When Zev Wolfson zt’l passed away recently, it greatly inspired me to want to help Am Israel with whatever skills I have. Rav Moshe Hillel Hirsch, the Rosh Yeshiva of Slabodka Yeshiva in Bnei Brak said to me that when he was a young man in Lakewood, one core component of the weltanshauung was very different. They felt idealistic, they were rebuilding and changing the world. They were willing to sacrifice to spread Torah and rekindle the soul of the Jewish people. They never felt entitlement or that others will do the job.

When my Lithuanian great-great-grandparents moved to America they came with nothing but a dream for a better life. The first American generation got into Harvard Law School, got elected to public office, and supported numerous Jewish causes. When my Moroccan grandparents came to America in 1974, they had very little. No English, little support, but also a dream. They worked hard, raised their children, and recently merited to see their first great-grandchild born in Jerusalem. Both sides succeed through a lot of Divine Providence and getting help from their fellow Jews. We as a people have always taken tzedakah very seriously, even the least connected still make sure there is not a single Ivy League university, major art museum, or health institution not having a Steinwitzmanberg Wing.

Rambam writes however, “the highest form of charity—above which there is no higher—is one who strengthens the hand of their poor fellow Jew and gives them a gift or loan or enters into a business partnership with the poor person. By this partnership the poor man is really being strengthened as the Torah commands in order to strengthen him till he is able to be independent and no longer dependent on the public purse. It is thus written, “Strengthen him [the poor person] so that he does not fall and become dependent on others” (VaYikra 25:35). Notice the order, the highest level of them all is entering a business partnership.

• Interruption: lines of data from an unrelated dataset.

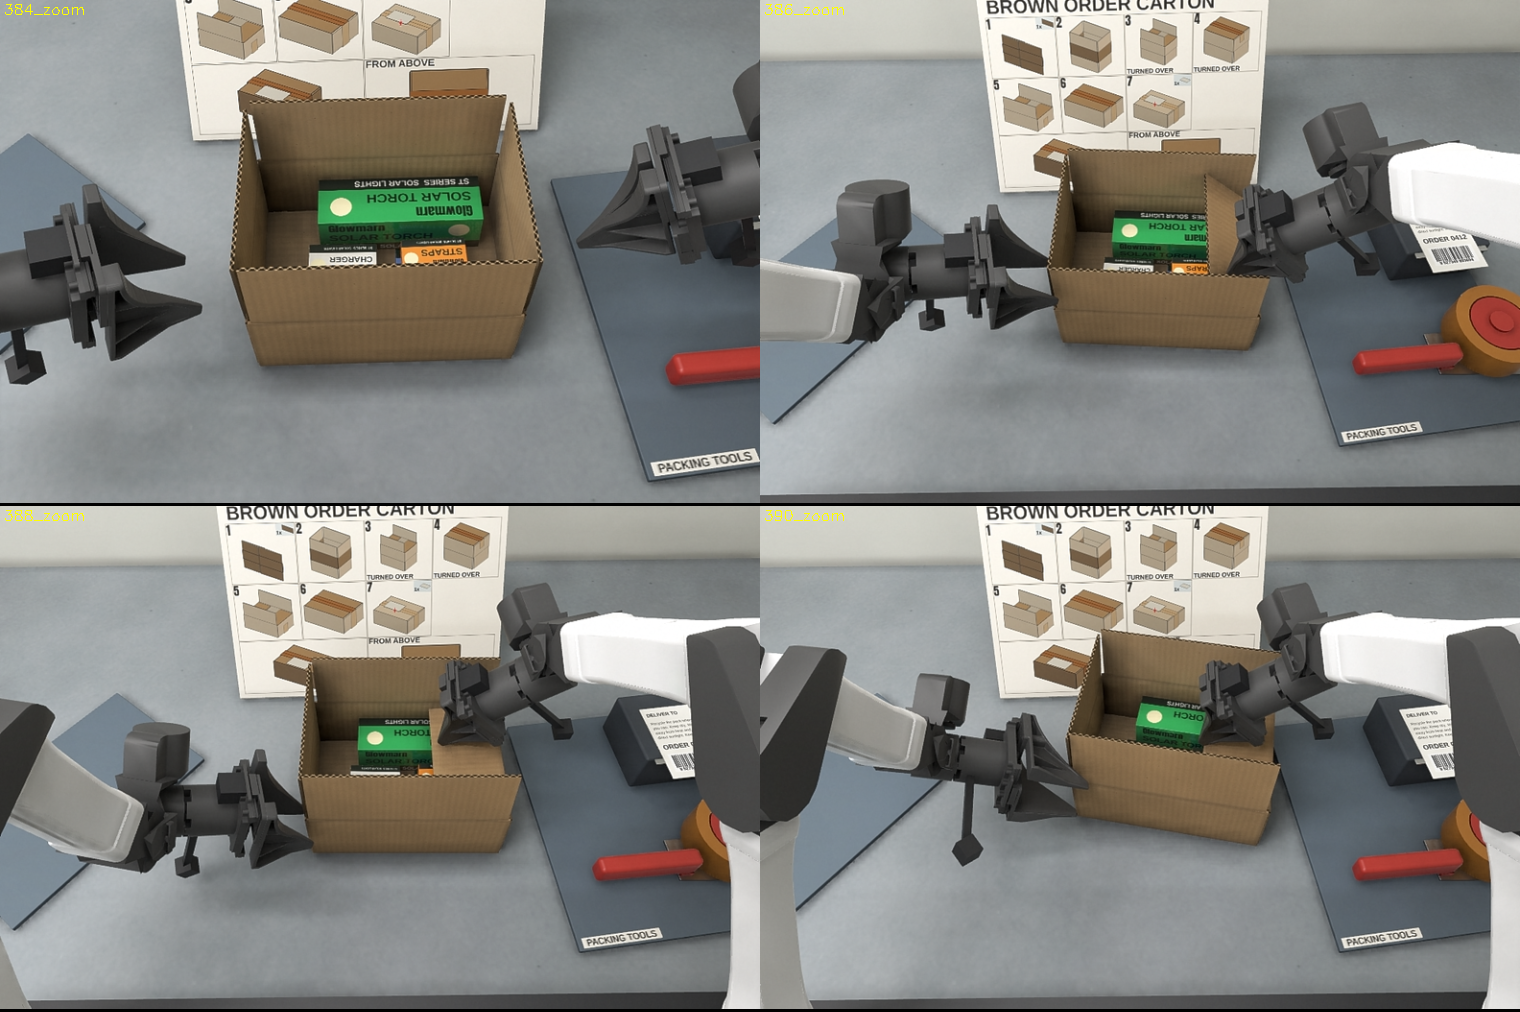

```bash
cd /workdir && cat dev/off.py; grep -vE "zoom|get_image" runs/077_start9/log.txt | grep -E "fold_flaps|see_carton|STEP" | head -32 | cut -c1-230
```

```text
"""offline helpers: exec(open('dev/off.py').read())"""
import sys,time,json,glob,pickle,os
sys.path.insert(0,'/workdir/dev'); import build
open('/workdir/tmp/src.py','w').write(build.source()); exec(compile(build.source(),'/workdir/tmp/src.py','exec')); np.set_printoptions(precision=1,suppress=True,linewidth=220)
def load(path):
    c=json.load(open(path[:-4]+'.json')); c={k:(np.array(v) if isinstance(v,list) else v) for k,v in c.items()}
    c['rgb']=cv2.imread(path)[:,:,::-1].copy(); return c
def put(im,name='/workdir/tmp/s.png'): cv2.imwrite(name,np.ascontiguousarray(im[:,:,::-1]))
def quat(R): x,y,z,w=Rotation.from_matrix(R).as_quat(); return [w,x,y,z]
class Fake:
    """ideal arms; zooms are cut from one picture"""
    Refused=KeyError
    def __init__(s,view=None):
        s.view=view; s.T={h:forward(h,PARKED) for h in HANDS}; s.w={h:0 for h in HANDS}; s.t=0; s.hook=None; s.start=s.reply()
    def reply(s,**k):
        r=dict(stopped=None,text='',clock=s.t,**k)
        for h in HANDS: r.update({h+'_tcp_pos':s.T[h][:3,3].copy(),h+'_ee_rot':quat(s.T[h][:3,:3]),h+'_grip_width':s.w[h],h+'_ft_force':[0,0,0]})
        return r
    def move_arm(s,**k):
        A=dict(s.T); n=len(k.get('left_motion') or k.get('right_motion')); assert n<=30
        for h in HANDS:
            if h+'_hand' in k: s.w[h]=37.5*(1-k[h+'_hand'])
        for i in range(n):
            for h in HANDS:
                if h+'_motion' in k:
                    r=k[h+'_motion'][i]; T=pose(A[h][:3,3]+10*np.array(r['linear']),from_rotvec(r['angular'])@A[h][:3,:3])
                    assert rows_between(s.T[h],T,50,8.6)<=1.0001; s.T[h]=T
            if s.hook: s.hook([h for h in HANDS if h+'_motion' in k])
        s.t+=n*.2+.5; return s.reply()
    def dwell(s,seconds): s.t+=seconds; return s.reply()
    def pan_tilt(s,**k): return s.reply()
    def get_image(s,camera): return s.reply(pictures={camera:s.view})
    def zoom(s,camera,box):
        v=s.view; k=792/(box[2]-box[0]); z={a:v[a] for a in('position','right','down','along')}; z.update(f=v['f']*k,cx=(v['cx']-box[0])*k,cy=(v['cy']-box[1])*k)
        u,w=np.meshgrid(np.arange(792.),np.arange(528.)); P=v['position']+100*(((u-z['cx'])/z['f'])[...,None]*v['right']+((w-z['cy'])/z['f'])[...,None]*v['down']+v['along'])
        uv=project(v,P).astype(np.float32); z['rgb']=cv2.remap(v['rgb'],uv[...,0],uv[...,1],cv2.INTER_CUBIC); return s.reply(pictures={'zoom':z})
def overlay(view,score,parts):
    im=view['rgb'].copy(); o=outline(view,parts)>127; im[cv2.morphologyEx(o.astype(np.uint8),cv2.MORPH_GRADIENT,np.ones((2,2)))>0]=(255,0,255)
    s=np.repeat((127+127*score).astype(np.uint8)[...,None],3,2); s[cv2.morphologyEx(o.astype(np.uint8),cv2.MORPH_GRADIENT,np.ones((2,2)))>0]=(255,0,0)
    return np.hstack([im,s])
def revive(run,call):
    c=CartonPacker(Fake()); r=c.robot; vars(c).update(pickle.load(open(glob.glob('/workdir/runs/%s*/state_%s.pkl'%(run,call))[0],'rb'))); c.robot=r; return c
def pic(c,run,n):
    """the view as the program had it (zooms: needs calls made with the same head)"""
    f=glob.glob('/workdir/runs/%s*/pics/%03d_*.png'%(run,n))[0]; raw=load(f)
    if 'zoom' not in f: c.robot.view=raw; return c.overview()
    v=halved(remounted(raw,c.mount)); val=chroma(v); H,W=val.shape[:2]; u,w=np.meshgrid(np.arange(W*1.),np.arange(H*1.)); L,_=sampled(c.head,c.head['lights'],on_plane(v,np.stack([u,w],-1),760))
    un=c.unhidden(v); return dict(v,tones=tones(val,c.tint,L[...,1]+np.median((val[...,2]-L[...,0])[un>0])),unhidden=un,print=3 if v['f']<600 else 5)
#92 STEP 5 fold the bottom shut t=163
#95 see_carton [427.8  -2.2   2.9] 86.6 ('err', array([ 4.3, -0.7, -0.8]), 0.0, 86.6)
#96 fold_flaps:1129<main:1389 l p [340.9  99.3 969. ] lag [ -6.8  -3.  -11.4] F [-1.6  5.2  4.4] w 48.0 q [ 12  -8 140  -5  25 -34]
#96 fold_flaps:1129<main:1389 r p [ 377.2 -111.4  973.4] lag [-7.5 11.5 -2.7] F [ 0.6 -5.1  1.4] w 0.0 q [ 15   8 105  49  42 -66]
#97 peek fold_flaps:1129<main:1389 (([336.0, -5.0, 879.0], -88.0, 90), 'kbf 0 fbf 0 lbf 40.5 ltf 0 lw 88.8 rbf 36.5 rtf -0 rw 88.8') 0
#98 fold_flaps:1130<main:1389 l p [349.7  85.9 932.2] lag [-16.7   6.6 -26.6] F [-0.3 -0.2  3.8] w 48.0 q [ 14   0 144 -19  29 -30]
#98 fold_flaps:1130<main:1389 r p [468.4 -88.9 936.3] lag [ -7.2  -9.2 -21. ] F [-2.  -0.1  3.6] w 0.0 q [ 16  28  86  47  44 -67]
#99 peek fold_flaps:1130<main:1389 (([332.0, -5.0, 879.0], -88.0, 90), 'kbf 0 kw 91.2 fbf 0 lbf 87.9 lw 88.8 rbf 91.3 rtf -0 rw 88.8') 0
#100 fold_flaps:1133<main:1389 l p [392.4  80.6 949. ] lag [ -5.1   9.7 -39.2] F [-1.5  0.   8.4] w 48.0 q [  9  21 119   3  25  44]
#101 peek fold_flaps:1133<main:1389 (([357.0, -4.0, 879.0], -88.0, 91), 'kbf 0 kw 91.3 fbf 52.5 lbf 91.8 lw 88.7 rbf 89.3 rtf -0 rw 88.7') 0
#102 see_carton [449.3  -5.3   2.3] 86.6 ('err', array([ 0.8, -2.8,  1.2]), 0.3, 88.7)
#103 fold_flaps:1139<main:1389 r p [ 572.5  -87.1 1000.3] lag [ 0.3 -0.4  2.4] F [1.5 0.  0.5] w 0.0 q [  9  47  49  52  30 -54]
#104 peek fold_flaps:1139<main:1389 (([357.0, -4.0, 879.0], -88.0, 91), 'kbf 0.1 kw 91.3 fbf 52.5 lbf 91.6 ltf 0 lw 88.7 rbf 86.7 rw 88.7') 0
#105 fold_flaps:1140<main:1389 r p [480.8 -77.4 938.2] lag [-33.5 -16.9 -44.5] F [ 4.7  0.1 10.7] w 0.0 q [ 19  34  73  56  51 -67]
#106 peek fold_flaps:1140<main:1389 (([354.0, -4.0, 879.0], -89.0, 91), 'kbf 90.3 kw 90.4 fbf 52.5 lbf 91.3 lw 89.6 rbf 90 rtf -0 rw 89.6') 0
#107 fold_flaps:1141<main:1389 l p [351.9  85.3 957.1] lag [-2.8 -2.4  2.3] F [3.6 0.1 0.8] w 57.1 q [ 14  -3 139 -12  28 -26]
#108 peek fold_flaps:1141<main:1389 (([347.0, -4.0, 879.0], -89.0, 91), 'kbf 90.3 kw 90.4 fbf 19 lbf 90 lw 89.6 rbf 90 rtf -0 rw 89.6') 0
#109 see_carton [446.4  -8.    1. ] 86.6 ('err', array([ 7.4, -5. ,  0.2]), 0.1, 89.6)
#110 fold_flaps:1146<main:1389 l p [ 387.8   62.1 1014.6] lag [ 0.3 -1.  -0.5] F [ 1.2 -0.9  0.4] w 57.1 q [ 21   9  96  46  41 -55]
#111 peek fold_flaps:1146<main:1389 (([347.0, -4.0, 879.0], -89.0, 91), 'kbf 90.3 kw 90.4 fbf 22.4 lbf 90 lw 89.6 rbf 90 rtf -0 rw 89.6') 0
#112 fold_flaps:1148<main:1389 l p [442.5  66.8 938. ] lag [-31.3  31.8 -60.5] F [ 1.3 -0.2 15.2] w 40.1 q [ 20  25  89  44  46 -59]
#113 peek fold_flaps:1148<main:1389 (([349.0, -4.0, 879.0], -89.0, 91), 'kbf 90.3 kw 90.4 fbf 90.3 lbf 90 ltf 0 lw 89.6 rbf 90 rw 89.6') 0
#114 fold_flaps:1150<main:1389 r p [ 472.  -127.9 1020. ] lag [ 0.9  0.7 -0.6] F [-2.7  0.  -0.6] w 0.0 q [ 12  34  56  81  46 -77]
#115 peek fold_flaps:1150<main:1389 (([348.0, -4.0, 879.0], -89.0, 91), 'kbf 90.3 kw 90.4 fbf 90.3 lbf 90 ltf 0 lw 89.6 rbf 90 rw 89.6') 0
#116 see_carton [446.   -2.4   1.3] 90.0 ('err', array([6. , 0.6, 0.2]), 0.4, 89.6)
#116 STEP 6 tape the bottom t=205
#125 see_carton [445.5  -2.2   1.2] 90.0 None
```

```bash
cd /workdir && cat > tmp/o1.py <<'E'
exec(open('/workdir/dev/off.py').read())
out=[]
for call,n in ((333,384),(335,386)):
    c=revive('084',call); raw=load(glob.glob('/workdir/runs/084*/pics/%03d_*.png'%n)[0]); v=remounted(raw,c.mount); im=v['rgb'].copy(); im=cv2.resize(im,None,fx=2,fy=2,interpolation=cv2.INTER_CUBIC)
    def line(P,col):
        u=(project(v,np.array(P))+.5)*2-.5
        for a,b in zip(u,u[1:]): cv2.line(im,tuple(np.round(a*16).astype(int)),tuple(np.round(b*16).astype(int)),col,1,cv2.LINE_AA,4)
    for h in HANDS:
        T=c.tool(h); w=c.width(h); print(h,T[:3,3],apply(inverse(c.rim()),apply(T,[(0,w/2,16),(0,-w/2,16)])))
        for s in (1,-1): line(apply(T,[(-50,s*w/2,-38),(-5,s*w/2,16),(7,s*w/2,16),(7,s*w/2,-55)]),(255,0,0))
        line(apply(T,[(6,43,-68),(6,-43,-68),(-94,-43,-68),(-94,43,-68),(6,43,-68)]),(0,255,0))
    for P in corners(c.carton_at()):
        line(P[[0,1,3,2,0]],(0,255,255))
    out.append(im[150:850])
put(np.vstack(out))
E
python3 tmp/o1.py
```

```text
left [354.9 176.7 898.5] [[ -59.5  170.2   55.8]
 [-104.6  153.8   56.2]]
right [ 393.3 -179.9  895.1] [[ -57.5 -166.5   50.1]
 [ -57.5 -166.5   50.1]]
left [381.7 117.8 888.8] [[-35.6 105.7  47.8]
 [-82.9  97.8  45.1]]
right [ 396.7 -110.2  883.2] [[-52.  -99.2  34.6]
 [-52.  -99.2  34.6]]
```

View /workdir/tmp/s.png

What is amazing, quite out of this world proof in the unique mission of the Jewish people to be a light unto the nations and contribute to all, is the fact that the greatest tech entreprenuers have mostly been Jews. Google, Paypal, Facebook, the list can go on and on. But where are the frum entrepreneurs that have a burning desire? A quick search will yield some promising results. The top seller in entrepreneurship book on Amazon now is a frum professor at Harvard Business School who lists his greatest accomplishment as finishing Shas in the 11th cycle of Daf Yomi. A professor of quantum physics at MIT founded a company that powers your Kindle and other e readers that sold for $215 million recently was featured on Artscroll’s new Talmud app. How can we expand this?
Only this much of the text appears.